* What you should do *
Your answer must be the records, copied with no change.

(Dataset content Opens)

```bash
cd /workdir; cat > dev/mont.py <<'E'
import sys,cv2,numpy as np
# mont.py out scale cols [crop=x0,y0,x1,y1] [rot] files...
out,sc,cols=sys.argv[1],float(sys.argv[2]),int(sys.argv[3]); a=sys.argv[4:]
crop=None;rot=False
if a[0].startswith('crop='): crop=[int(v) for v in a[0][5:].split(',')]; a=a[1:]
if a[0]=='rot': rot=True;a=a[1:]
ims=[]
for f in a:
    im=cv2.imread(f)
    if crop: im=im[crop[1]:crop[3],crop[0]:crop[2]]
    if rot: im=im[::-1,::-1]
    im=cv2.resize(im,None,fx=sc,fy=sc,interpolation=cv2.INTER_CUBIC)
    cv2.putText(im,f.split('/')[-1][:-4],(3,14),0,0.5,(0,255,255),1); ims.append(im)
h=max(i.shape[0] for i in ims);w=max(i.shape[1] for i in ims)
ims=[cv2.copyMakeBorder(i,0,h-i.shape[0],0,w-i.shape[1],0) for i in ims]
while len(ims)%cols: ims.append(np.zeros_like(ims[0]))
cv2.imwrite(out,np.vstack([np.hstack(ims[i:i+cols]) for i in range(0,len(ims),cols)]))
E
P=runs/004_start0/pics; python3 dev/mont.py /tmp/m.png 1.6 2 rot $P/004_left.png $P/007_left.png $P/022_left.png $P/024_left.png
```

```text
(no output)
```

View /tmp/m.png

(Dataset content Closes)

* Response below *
```bash
cd /workdir; cat > dev/mont.py <<'E'
import sys,cv2,numpy as np
# mont.py out scale cols [crop=x0,y0,x1,y1] [rot] files...
out,sc,cols=sys.argv[1],float(sys.argv[2]),int(sys.argv[3]); a=sys.argv[4:]
crop=None;rot=False
if a[0].startswith('crop='): crop=[int(v) for v in a[0][5:].split(',')]; a=a[1:]
if a[0]=='rot': rot=True;a=a[1:]
ims=[]
for f in a:
    im=cv2.imread(f)
    if crop: im=im[crop[1]:crop[3],crop[0]:crop[2]]
    if rot: im=im[::-1,::-1]
    im=cv2.resize(im,None,fx=sc,fy=sc,interpolation=cv2.INTER_CUBIC)
    cv2.putText(im,f.split('/')[-1][:-4],(3,14),0,0.5,(0,255,255),1); ims.append(im)
h=max(i.shape[0] for i in ims);w=max(i.shape[1] for i in ims)
ims=[cv2.copyMakeBorder(i,0,h-i.shape[0],0,w-i.shape[1],0) for i in ims]
while len(ims)%cols: ims.append(np.zeros_like(ims[0]))
cv2.imwrite(out,np.vstack([np.hstack(ims[i:i+cols]) for i in range(0,len(ims),cols)]))
E
P=runs/004_start0/pics; python3 dev/mont.py /tmp/m.png 1.6 2 rot $P/004_left.png $P/007_left.png $P/022_left.png $P/024_left.png
```

```text
(no output)
```

View /tmp/m.png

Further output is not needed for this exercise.